A new report commissioned by the Department for Education found educators have taken on greater numbers of safeguarding and SEND-related jobs since the pandemic.

It was also reported that teachers are receiving more messages from parents and carers “with unrealistic expectations of response times”, as one leader noted they read 250 emails a day.

The study, by CooperGibson research, found teachers working in both primaries and secondaries spent about two hours a day on admin outside of class. This equates to 380 hours across a school year.

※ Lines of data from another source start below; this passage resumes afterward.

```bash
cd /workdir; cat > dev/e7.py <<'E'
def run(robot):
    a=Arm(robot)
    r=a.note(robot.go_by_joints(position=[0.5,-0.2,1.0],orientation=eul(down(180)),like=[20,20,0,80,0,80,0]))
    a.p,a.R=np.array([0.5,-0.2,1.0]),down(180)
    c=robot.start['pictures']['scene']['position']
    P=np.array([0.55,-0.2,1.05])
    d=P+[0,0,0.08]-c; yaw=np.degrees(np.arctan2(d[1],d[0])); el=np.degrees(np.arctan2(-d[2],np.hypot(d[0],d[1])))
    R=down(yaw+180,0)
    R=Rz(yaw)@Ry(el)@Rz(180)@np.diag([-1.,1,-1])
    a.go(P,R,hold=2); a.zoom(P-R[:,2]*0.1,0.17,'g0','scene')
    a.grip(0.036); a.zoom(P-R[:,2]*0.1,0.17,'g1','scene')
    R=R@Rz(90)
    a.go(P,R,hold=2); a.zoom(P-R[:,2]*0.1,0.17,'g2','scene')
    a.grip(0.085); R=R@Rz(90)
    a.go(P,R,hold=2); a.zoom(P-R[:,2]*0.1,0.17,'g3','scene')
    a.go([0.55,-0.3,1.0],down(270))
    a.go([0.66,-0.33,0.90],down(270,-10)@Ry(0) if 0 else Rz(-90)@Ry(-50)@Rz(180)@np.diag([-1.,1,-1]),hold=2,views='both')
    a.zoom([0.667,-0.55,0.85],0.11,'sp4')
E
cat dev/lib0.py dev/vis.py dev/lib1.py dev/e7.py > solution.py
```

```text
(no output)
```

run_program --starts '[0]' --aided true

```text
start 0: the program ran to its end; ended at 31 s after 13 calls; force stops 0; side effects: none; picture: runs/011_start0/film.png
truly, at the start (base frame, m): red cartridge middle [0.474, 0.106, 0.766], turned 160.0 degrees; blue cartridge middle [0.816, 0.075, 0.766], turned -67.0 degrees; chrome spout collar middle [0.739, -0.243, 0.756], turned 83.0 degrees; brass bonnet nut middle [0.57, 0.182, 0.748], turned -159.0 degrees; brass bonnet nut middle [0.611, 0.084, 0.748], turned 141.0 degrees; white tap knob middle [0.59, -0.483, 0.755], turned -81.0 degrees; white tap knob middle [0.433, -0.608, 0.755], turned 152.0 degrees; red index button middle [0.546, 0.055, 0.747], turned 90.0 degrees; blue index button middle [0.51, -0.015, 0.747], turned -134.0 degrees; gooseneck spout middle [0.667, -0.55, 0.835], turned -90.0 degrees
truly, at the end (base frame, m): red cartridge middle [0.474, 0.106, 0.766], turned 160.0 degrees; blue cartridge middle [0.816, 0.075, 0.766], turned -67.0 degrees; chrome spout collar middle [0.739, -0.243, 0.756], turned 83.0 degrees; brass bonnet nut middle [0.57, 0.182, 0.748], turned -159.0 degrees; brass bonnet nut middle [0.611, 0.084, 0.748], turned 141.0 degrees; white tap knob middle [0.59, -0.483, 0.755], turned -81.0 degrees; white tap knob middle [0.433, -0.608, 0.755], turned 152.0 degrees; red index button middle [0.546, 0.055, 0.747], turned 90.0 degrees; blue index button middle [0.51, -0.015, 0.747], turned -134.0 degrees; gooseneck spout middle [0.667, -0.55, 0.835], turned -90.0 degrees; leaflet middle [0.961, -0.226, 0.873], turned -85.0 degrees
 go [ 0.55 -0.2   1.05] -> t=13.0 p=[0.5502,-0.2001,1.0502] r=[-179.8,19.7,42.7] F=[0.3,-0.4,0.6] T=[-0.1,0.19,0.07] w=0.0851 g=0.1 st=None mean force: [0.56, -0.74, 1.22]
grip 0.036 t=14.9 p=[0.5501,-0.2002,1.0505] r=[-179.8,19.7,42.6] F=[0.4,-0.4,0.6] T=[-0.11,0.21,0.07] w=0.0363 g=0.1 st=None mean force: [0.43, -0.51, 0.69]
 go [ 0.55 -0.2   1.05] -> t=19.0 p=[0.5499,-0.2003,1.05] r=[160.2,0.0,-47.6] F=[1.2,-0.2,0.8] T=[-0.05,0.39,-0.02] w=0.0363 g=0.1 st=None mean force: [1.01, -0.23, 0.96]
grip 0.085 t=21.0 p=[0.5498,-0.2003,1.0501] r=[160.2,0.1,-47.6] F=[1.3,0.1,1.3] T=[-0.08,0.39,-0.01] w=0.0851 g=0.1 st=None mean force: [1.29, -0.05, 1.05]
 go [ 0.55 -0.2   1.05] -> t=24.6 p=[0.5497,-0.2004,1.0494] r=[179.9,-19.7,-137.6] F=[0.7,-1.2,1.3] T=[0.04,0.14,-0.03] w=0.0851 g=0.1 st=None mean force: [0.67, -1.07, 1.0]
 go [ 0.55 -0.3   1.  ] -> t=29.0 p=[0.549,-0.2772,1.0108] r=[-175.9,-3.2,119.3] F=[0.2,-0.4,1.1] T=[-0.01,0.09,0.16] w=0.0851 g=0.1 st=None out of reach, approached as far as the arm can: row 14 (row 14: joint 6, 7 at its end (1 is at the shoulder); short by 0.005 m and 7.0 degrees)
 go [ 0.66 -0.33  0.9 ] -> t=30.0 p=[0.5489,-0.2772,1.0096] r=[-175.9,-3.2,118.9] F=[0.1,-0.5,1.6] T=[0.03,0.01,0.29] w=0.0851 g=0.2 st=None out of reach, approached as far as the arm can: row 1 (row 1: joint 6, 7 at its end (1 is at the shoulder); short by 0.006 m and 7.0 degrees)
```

‘Make support staff role attractive’

The research firm recommended “a curriculum support officer could undertake many tasks” – like photocopying, printing and organising trips – to ease the pressure on teachers.

“Many participants [in our study] reported that roles such as a curriculum support or reprographics officer had been lost.

“Apart from funding, an important consideration would be to make this role an attractive one professionally with, for example, a clear career structure. Admin roles in higher education provide clear career progression pathways to very senior roles.”

CooperGibson said the officers could be “like a laboratory or DT technician replicated in other subject areas”.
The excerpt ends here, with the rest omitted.